Triphenylphosphine (PPh3)-capped 1.8 nm diameter gold nanoparticles (AuNPs) are characterized by a combination of 1H, 2H, and 31P solution-and solid-state NMR. The 31P{1H} NMR resonance associated with the surface-bound PPh3 is clearly identified and is present as a broad peak centered at 56 ppm. 31P and 1H hole burning NMR experiments show that the line broadening associated with the surface-bound PPh3 is primarily due to a variety of different chemical shift environments at the surface of the nanoparticles. The surface bound PPh3 can be displaced with either d15-PPh3 or Au(d15-PPh 3)Cl in CD2Cl2 solution.

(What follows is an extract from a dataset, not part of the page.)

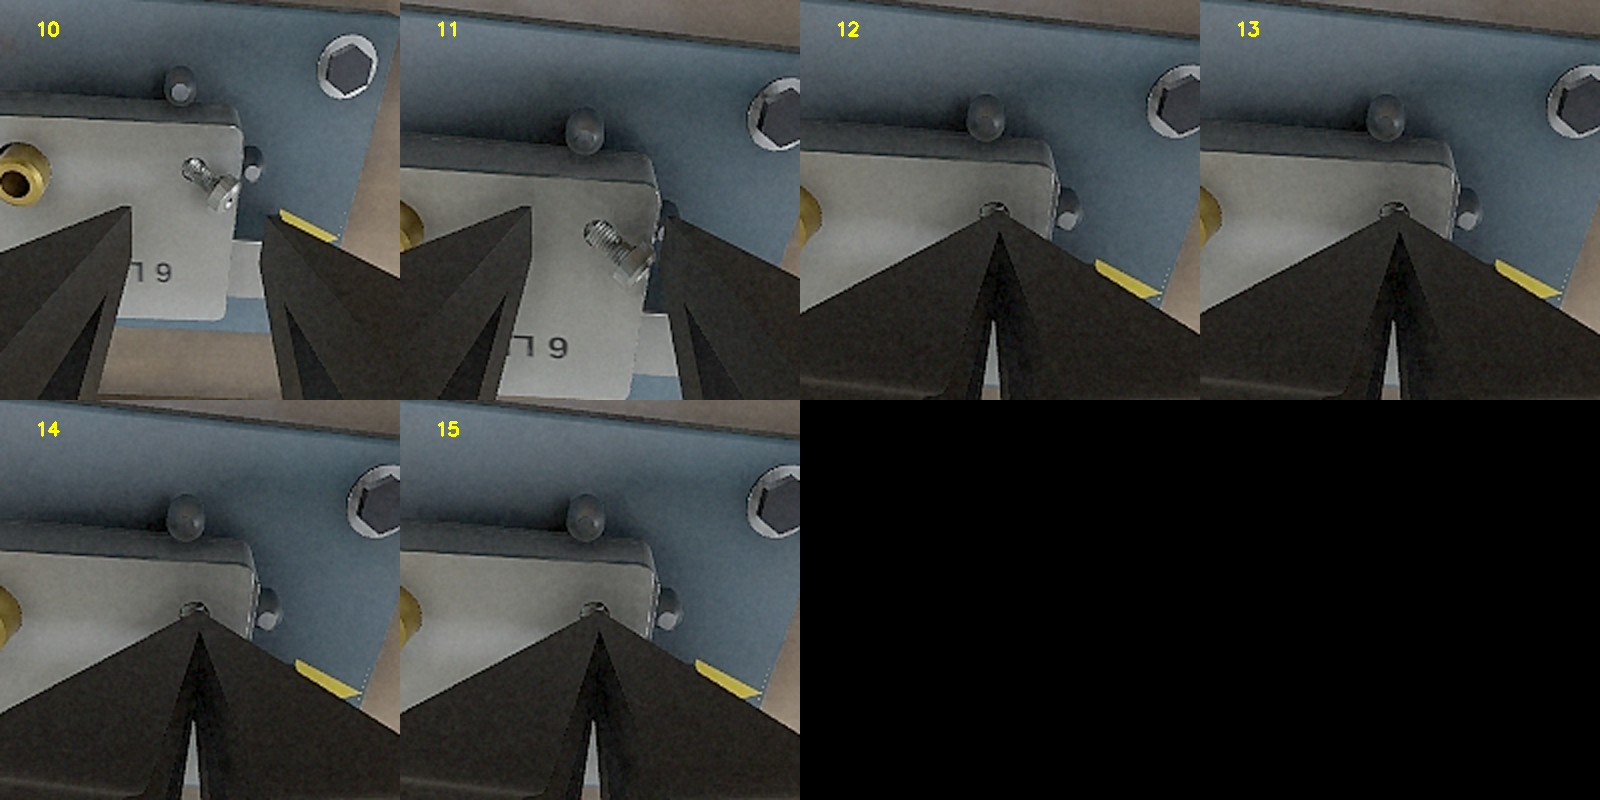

In both cases, exchange results in loss of Au(PPh3)Cl from the nanoparticle surface, with no evidence for loss of the PPh3 ligand alone. Solution-state NMR was used to determine the room temperature rate constants for these exchange processes, with values of 0.17 and 0.20 min-1, respectively. Thus, essentially the same rate is observed for displacement of Au(PPh3)Cl from the surface with either d15-PPh3 or Au(d 15-PPh3)Cl. The observed 31P chemical shift of surface-bound PPh3 is consistent with mixed valence Au(0) and Au(I) at the nanoparticle surfaces, suggesting the presence of surface-bound Au complexes.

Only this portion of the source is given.